Real Estate and the Importance of Making a Will

Have you ever wondered what’s going to happen to all your money and belongings after you die? Estate planning is rarely discussed in social settings, but it shouldn’t be among the taboo subjects. Writing a will is not out of the ordinary. You must have heard of some unusual desires of wealthy people such as Leona Helmsley who left $12 million to her Maltese dog named (suggestively) “Trouble”. Or comedian Jack Benny who paid a florist in advance to send flowers to her wife for as long as she shall live after his death. Planning is always good, considering that as we age we might suffer from memory loss or mental illnesses that may leave us exposed and vulnerable. Estate planning is easy and a will can be revoked and updated as one pleases.

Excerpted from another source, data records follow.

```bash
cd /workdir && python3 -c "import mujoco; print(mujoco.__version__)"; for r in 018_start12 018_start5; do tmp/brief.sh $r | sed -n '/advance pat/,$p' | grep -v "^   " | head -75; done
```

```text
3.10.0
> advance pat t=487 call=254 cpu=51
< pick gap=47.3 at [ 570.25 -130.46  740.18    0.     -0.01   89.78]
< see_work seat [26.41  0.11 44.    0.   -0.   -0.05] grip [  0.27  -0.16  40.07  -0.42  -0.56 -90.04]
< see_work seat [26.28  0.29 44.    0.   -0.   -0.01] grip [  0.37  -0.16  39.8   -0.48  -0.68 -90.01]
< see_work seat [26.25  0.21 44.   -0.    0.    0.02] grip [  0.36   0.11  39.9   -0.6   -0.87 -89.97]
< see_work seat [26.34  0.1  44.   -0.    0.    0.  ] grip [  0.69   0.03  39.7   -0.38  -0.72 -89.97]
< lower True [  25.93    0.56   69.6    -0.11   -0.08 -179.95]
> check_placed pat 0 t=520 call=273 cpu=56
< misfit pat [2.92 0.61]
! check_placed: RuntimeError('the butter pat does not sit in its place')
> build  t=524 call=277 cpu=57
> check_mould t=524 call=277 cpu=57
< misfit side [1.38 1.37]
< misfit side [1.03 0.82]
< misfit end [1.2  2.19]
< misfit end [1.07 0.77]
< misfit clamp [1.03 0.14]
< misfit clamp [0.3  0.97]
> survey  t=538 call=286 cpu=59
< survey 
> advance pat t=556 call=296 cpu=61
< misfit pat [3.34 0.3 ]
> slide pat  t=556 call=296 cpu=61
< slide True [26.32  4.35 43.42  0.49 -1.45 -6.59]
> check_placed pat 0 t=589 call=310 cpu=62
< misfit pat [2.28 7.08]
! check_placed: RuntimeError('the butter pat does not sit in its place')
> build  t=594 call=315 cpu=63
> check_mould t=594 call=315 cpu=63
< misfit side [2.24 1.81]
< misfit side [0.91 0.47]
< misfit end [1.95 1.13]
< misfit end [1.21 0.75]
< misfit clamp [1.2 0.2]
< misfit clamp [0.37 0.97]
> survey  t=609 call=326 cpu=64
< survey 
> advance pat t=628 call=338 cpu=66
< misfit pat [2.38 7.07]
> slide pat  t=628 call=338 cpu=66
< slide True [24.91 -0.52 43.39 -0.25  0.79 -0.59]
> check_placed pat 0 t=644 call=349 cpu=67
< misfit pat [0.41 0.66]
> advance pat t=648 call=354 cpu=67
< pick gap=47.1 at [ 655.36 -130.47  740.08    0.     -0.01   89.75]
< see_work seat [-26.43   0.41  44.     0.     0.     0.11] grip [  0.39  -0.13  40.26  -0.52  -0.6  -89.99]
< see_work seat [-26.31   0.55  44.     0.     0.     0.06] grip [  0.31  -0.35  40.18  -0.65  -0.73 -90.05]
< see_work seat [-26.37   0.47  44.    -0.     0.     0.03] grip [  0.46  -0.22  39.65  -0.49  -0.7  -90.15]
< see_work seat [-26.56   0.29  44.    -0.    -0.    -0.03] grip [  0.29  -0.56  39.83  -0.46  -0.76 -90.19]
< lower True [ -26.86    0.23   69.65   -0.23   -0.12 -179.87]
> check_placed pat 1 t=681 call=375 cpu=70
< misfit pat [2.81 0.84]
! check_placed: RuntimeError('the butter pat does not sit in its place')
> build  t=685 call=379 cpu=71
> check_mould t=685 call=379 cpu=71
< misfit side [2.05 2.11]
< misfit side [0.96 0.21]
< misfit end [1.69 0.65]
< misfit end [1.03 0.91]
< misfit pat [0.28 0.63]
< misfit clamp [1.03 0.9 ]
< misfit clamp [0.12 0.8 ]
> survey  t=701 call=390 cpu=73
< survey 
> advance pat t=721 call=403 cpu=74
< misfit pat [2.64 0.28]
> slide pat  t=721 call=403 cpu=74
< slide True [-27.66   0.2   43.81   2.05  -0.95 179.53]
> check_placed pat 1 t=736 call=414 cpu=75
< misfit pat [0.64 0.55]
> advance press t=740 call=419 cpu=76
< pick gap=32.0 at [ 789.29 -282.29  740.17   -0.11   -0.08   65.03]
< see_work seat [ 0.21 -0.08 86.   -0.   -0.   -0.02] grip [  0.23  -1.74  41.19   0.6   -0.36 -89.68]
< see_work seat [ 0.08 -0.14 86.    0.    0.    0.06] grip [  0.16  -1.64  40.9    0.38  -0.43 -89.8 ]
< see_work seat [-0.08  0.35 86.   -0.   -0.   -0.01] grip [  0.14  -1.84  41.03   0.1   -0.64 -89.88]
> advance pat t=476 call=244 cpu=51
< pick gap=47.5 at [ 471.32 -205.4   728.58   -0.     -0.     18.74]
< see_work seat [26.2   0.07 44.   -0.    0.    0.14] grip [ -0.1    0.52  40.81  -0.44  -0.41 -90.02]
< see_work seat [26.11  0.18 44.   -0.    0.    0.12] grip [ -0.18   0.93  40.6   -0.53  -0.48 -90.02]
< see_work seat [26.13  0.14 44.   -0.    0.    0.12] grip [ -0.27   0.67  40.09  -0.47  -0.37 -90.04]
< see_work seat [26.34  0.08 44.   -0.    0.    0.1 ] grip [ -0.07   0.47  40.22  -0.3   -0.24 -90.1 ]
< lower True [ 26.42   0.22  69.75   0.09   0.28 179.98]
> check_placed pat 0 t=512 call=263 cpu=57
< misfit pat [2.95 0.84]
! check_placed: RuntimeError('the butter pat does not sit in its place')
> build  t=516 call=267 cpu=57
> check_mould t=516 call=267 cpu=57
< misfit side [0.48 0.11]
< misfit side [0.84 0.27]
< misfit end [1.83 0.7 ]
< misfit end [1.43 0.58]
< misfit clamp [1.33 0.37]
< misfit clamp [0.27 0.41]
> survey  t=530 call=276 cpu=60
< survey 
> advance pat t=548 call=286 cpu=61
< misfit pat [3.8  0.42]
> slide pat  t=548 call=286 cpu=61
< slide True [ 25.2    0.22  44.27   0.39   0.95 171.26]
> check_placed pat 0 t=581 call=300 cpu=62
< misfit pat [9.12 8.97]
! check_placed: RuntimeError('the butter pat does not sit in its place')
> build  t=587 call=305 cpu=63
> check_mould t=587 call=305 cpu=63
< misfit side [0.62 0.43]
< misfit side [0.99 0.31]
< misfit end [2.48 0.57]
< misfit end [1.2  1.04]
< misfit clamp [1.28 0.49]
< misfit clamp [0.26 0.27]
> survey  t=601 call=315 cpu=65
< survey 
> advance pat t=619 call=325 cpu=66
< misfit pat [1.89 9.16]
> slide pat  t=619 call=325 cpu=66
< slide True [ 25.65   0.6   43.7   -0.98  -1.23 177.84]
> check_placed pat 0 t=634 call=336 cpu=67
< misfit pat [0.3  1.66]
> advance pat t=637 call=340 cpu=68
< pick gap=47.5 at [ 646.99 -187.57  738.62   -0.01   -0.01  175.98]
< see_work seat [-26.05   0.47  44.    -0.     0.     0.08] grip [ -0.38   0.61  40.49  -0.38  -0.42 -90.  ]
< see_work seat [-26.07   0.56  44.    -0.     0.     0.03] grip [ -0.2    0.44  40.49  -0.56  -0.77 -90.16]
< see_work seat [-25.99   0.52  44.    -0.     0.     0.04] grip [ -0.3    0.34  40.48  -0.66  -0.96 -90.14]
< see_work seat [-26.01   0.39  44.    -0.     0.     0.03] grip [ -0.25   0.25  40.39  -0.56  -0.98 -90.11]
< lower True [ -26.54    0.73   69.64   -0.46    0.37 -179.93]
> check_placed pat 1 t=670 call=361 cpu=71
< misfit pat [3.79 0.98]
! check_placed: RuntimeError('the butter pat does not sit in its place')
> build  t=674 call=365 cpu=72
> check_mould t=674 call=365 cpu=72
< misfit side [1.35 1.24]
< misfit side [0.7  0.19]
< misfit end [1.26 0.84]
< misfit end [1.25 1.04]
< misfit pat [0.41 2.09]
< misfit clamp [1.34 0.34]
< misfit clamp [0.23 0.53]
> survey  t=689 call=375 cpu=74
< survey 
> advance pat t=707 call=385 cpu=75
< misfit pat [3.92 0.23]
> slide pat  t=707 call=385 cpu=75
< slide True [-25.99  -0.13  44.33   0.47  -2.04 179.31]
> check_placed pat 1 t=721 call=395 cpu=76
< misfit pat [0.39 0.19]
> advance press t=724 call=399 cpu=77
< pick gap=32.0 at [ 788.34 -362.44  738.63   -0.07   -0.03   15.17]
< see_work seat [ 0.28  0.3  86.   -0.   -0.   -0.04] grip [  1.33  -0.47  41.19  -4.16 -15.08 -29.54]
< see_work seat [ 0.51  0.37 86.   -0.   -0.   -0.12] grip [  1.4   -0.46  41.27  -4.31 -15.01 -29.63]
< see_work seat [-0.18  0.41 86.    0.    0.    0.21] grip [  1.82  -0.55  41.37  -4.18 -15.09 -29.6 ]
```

How does estate planning work? 

real estate planning concept on board

We might not have a huge fortune when we get our first job, but after we get married and our family starts to grow, our income also increases. As we feel more secure financially, we start exploring the various types of home loans and the idea of buying rather than renting starts to appeal to us. After we secure our primary residence, some of us test the waters of real estate investing.

As we add more and more properties to our portfolio, we may start investing in bonds and other securities to build a retirement fund, as well as multiple streams of income. Our estate keeps growing by leaps and bounds. According to the 2016 Federal Reserve SCF data, the median wealth of those between 30 and 34 years of age was about $30,000 (half of them had estates of $30,000 or less)  while their average wealth was a little less than $95,000. Obviously, as people age, they start to grow equity in their homes and even pay off their mortgage, so the average net worth of elderly people past 70-years-old is over $1 million.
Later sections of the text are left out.